Well that was depressing oops! As the chibi art represents, this is probably a painting Seb got sent in the early days of planning their marriage. This is the Fernando who is still prideful, the Fernando who is still confident, the Fernando Seb vaguely remembers meeting his youth. Seeing this definitely pushes him even further towards the marriage(though tbf it's not like he even has a choice either.) Though when the time to actually start courting comes around, Fernando looks very uh different. This is both a joke about how different Fernando was in his first renault stint vs his second. But also I think he does show up very moody and disheveled, as a sort of last chance way to try and turn everyone on Seb's side, including Seb, off from the marriage. However, it's pretty much a done deal by that point.
Seb is uh, definitely confused, but I think he would be drawn to Fernando regardless. Actually, this might make Fernando even more appealing. Seb gets to push him all the time, try to break down his walls and get a glimpse at the real Fernando, if even just for a moment. Seb wishes he had more that just a blurry, vague recollection of Fernando at his peak confidence. Fernando definitely grows into something resembling his past self, after recovering from all the hurt, but there's just something about youthful exuberance that can't really be fully replicated.

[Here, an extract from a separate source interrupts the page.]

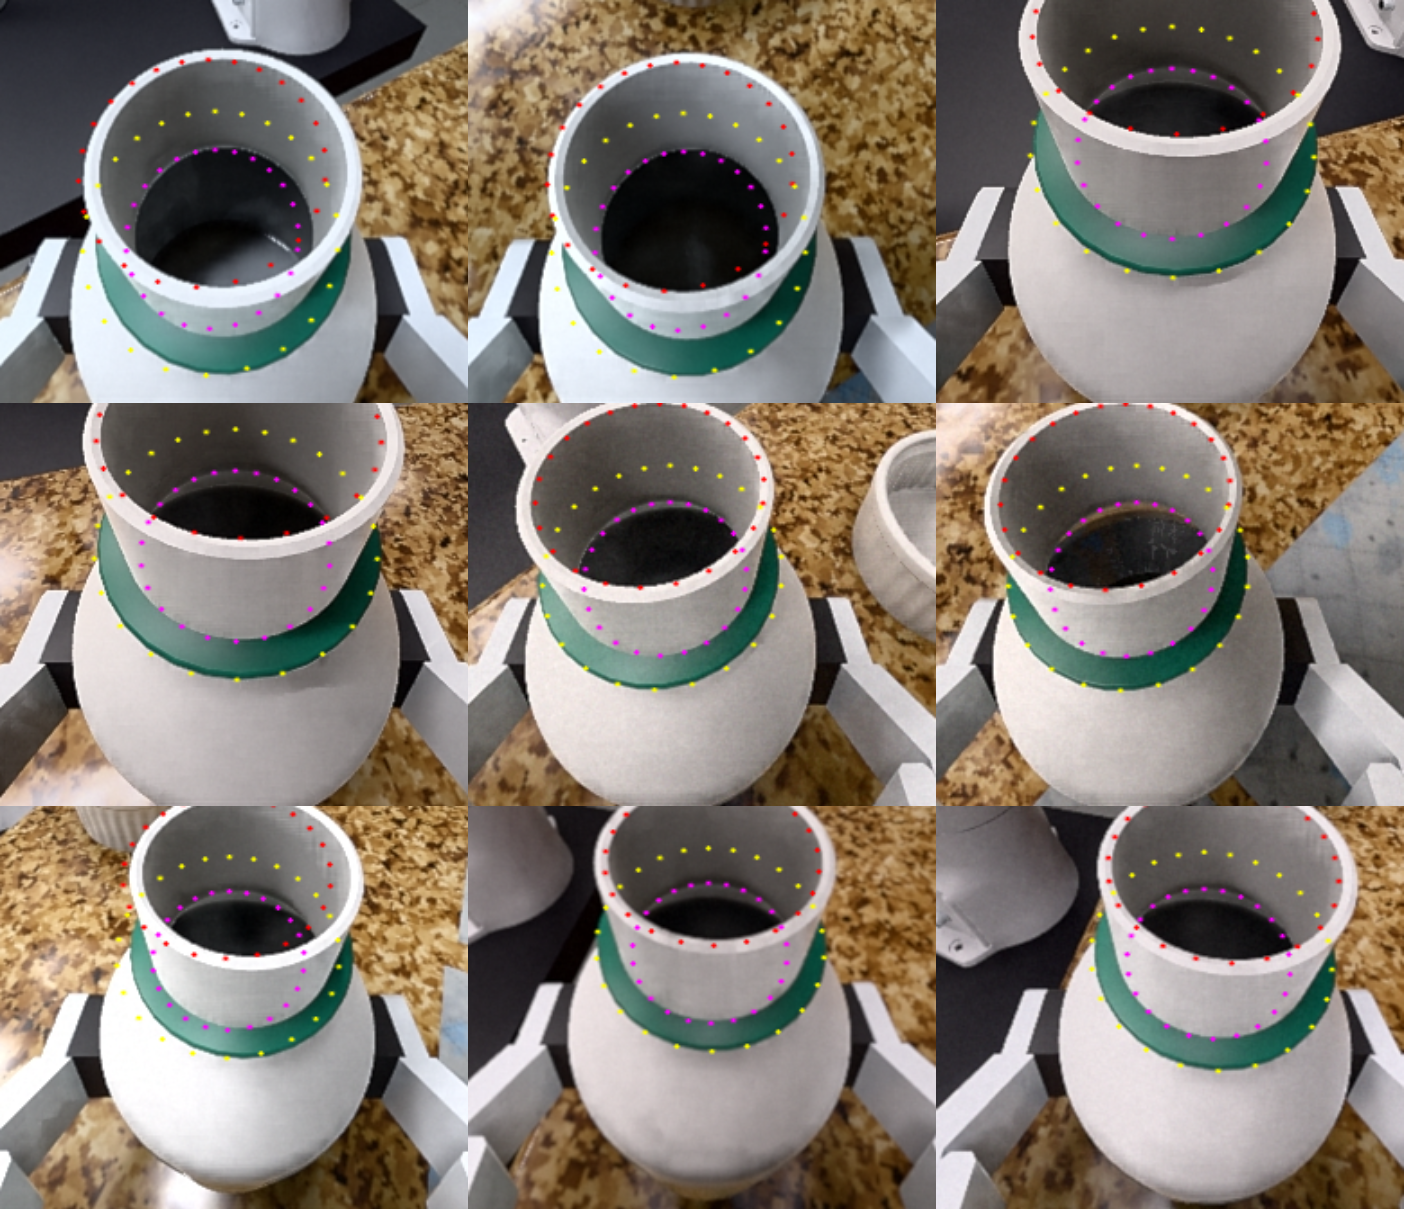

Okay so about the quote. I went with Don Quixote this time instead of the typical Napoleon, because I thought it'd be funny. Fernando picks up the book at some point during his youth, and it inspires him a lot. He doesn't really see the satire in it, and comes to really admire Don Quixote's mentality, he's like "wow he never gives up! That's so admirable!" It definitely helps him through dark times to aspire to never give up no matter what. Though later Seb definitely rags on him for not knowing it was satire, and Fernando is like "wh-what do you mean satire?" But he's mentally strong enough atp for it to not cause his whole worldview collapse. About the quote specifically, there's definitely some part of him, even when young, that knows his aspirations are borderline impossible. I wonder if that part of him feels weirdly safe and comforted about the marriage. Yes, it's not ideal, but it's safe and secure. He gets what he wants, and there's no chance of anyone taking it away from him, no matter what.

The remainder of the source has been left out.